Subway posters are appearing in New York subways criticizing teen pregnancies. (I don't know their sponsor.)  Planned Parenthood's Haydee Morales has complained that the ads are creating a  "stigma" and "negative public opinions about teen pregnancy." Like in national politics, every cultural shard gets more than a fair hearing and a seat at the State of the Union Address. The problem from a political view is that most of this slandered class in this case are too young to vote. But every subset gets a champion. After all, there's NAMBLA.

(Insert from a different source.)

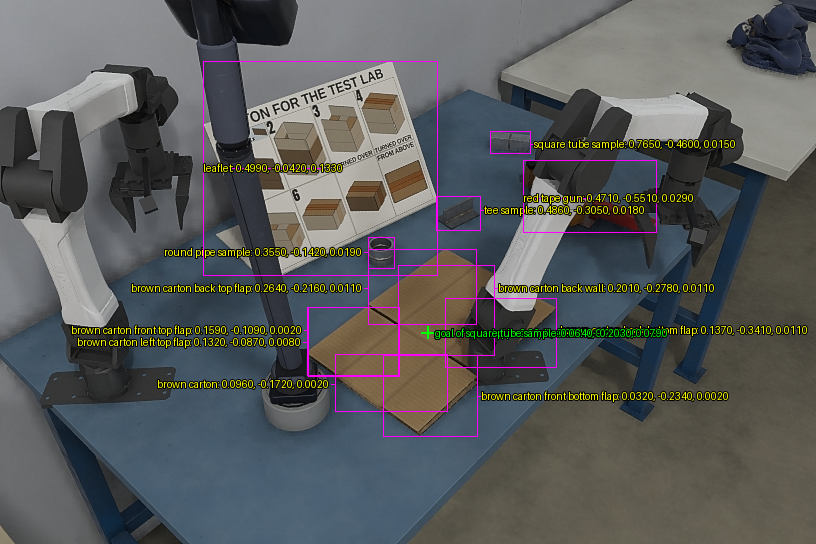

Aside from the fact that Planned Parenthood has a vested interest in teen pregnancies like Philip Morris has in smoking, the idea that anyone, anyone, would try to defend teen pregnancies in this culture shows how far from reality many social positions are and how difficult it will be to correct the cultural drift. A core component of this subset preoccupation seems to be the myopic focus on the subset without any ability to see the broad, national cultural picture. Soon the NRA will be supporting the right of the individual to own bio-weapons.

This is more than simply the problem of difficulty, where controlling drink sizes is easier than controlling real problems. This is treating this self-destructive underclass separate and isolated, like a cult or an endangered species where protection is seen as abstractly deserved beyond any logic or practicality or consequence.

Sometimes failure is earned.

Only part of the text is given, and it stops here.